You can’t fault the Esperanto movement for trying. Over the years, Esperantists made a number of attempts to get the language taught in schools. One such example would be the attempt by Mrs. Wilbur Crafts to get Esperanto into the Washington D.C. schools. It’s a reasonable thing: it brings Esperanto to a group of people (schoolchildren) who have the time to study it, increasing the number of people who speak Esperanto, thus increasing its utility.[1] School systems look at the actual utility of Esperanto and then say no.

There probably are ways in which the Esperanto movement could get Esperanto into public schools, but someone (not the schools) would have to foot the bill. And probably offer other inducements. I remember reading about a program in which the Chinese government subsidized the instruction of Mandarin Chinese in American schools. I suspect part of this is a question of the sunk cost fallacy. If you’ve spent a year studying Mandarin at the age of eight, why not continue with it when offered a language at the high school level? Why start all over again with one of the standard European languages?

If one were to teach a foreign language to small children, Esperanto would actually be a good idea, since even for children, a small amount of time has a big payoff, as with the Philadelphia Girl Scouts, who were able to chatter amongst themselves in Esperanto (every language teacher’s dream) after a few weeks of study. Further, the study of Wellesley students showed that it was much more quickly learned. Finally, studies have shown that Esperanto makes a great initial foreign language.[2] But that didn’t convince them in Connecticut.

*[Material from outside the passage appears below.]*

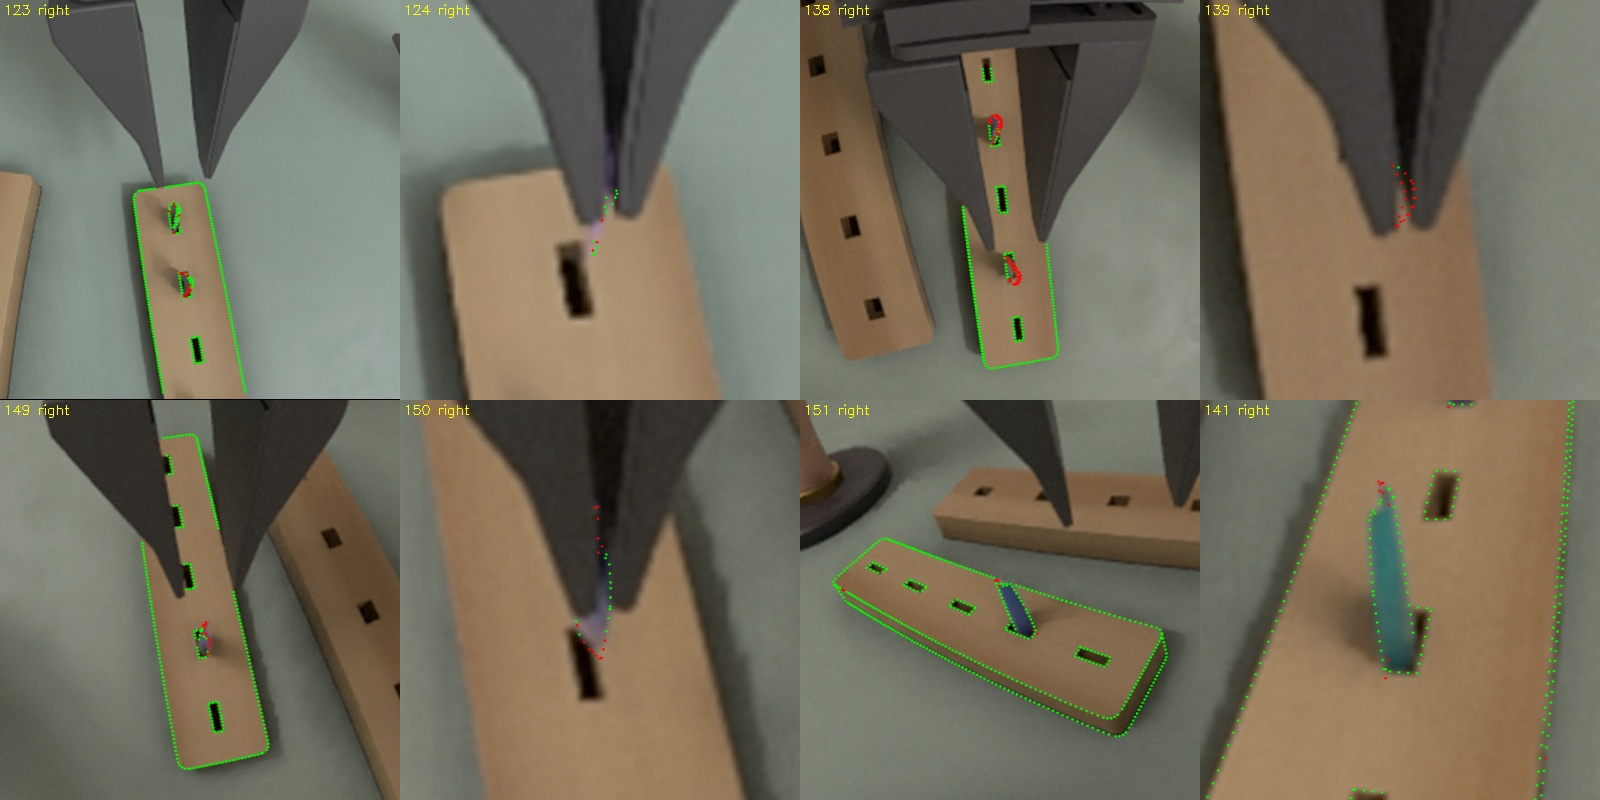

The article in the Bridgeport Evening Farmer of February 24, 1911, is tucked under a headline about judicial appointments, which is the main thrust of the article, but Esperanto gets the first line.
Special from United Press.)
Hartford, Feb. 24—The State House of Representatives, today accepted the unfavorable report of the Committee on Education on the bill to introduce Esperanto into the normal and public schools of the State.
From there, it’s off to the topic of judges for the courts in Derby and Ansonia, the other sentence in this short article.[3] Advocates of Esperanto (or any other language) have to get the language included in the standards. And you need qualified teachers (hence the reference to “normal” schools). It’s clear that in 1911, there wasn’t any compelling argument to include Esperanto in the state education standards.

No word on who suggested to the Committee on Education that Esperanto be considered. The issues of Amerika Esperantisto of the era make no mention of an attempt to teach Esperanto in the Connecticut public schools.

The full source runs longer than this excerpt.